Okay sports fans, one of the things that I treasure is creativity. Jon Gugala, one of our writers, and a non accredited media member in London, has, how shall we say, a difficult time getting to some athletes at times. Without credentials, one can not get into the MPC, mixed zone and interview areas.

So, Jon has gotten creative. He used an audio interview of Bono, yes, that Bono, as answers that actually line up pretty well, with Jon's questions (which are really answers). You will enjoy this perspective of the 10,000 meters, so have a run, grab a cold beer (have been having issues over here with that), and enjoy a good read.

And yes, we are happy as hell that Mo Farah and Galen Rupp went gold, silver in one of the best 10,000 meter races I have ever seen! 

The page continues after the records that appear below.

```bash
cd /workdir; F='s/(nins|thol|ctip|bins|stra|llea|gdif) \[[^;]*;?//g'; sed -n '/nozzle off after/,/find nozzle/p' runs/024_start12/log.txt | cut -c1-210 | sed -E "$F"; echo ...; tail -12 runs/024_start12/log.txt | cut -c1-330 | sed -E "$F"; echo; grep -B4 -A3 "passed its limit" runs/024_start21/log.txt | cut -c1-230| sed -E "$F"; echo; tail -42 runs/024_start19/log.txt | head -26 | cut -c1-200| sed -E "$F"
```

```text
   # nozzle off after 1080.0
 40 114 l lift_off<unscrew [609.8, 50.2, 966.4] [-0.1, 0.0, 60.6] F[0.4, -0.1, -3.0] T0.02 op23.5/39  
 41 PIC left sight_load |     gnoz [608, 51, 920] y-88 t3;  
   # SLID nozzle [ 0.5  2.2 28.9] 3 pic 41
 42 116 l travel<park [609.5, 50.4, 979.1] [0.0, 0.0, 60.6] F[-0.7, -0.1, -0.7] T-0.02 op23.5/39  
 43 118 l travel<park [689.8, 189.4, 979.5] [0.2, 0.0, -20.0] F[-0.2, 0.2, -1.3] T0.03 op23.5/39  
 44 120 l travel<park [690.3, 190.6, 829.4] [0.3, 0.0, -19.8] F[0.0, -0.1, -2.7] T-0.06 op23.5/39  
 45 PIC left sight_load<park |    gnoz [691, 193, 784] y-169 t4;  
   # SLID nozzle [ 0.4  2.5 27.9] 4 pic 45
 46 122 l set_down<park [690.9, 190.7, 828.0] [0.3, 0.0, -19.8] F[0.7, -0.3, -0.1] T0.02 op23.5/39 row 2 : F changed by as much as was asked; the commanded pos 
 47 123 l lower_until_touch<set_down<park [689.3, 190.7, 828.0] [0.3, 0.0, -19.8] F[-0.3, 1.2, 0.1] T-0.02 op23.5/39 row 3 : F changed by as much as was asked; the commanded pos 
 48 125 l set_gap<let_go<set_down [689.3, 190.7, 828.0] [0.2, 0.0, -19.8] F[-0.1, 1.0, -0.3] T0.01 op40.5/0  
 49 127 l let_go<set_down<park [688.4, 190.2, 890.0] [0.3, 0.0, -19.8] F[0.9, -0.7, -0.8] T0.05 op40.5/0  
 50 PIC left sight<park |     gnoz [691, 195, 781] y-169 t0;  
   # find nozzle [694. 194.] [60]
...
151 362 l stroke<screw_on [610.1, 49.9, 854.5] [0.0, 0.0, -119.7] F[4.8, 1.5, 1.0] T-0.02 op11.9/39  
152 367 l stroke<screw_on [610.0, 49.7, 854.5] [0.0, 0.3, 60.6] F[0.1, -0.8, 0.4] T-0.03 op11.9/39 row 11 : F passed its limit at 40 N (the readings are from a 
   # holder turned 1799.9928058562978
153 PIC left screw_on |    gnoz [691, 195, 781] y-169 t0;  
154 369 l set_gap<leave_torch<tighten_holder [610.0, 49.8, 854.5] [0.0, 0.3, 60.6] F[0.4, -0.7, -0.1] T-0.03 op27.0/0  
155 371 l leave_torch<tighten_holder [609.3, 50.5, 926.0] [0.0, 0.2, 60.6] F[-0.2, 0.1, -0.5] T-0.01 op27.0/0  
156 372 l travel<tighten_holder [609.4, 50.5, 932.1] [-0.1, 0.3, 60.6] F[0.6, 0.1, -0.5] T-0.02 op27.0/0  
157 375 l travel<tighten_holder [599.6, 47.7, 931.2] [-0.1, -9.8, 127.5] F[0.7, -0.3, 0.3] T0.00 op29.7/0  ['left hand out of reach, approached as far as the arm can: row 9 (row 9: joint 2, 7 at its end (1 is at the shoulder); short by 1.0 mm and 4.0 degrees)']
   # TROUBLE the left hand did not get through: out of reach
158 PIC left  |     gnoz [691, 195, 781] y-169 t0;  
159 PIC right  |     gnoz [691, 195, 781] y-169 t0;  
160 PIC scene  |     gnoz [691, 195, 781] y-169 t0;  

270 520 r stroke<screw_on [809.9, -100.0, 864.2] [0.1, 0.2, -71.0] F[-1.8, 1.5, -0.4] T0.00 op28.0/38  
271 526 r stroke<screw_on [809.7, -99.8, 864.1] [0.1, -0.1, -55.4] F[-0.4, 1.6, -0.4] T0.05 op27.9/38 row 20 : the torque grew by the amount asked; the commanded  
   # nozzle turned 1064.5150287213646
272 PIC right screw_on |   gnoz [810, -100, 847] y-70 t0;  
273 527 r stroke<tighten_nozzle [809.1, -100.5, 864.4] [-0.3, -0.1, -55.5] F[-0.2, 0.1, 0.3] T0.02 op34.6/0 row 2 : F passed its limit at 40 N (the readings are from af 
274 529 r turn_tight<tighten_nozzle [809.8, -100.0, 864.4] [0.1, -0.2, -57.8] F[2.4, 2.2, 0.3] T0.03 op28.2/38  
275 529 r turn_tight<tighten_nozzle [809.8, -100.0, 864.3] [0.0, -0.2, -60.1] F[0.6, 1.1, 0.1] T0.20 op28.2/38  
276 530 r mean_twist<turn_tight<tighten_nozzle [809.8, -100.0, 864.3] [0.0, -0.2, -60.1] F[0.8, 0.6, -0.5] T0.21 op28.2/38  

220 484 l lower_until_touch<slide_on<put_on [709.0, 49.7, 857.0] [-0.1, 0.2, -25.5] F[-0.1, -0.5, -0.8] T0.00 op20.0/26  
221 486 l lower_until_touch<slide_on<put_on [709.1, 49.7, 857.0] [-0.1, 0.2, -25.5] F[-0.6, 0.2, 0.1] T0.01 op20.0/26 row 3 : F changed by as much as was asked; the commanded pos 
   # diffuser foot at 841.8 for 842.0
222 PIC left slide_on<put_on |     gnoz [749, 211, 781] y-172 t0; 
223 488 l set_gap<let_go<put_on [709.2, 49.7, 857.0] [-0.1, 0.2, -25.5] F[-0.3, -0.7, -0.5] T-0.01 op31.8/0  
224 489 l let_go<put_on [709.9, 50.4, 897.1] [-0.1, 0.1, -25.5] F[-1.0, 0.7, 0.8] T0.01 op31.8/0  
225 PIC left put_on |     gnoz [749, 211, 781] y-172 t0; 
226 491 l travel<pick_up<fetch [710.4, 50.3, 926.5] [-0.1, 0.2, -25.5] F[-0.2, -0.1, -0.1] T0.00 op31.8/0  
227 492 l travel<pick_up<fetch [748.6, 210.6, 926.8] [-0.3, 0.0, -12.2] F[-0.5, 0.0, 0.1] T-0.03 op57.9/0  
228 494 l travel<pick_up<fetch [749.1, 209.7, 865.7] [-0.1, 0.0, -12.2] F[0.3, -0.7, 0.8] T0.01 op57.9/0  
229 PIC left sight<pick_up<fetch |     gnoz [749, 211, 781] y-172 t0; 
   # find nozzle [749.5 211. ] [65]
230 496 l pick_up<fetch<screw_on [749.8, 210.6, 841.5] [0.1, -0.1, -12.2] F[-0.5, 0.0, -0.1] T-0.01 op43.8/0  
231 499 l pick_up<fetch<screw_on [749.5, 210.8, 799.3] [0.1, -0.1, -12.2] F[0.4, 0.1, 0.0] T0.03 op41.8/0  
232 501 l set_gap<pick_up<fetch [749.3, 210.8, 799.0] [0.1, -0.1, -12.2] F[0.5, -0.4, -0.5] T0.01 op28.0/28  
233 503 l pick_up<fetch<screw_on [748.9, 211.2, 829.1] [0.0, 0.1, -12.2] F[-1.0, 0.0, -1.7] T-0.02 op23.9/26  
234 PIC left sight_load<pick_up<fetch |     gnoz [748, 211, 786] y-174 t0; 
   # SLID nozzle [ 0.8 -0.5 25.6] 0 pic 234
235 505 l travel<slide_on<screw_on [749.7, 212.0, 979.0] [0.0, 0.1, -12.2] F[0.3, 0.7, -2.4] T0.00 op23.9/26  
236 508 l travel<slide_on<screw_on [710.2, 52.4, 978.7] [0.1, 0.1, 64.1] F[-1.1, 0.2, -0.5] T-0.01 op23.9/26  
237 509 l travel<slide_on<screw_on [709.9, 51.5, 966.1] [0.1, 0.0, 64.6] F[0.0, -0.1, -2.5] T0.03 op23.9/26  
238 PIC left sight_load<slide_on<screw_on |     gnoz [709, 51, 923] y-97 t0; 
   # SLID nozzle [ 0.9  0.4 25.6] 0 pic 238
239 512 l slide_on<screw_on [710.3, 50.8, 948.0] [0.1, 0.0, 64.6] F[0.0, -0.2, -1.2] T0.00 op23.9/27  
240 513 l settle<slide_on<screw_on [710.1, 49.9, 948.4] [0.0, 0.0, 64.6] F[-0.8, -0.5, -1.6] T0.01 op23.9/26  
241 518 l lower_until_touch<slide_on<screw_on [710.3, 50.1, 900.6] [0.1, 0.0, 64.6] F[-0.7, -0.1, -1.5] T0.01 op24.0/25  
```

Oh, and apologies to Bono....
The first day of the track & field portion of the London Olympics, or the real Olympics, as yours truly calls them, were held on Friday, August 3, 2012. 

So, after having written about seven Summer Olympics and having been credentialed at five, here are my givens about Olympic events:

1. Taxi Drivers always get screwed-some car company gives free cars to LOCOG, or as in 
London, one gets free tube transport for day with purchase of ticket. 

2. One third of Locals leave Locale, and Olympic community is relaxed, very few lines, beer is cold and food does not run out. Media scares locals out of area.

3. Volunteers are nicest people in world, cops, military during Olympics get new idea of regular humans-not all are jerks. 

4. Olympic events give one a positive feeling of humanity.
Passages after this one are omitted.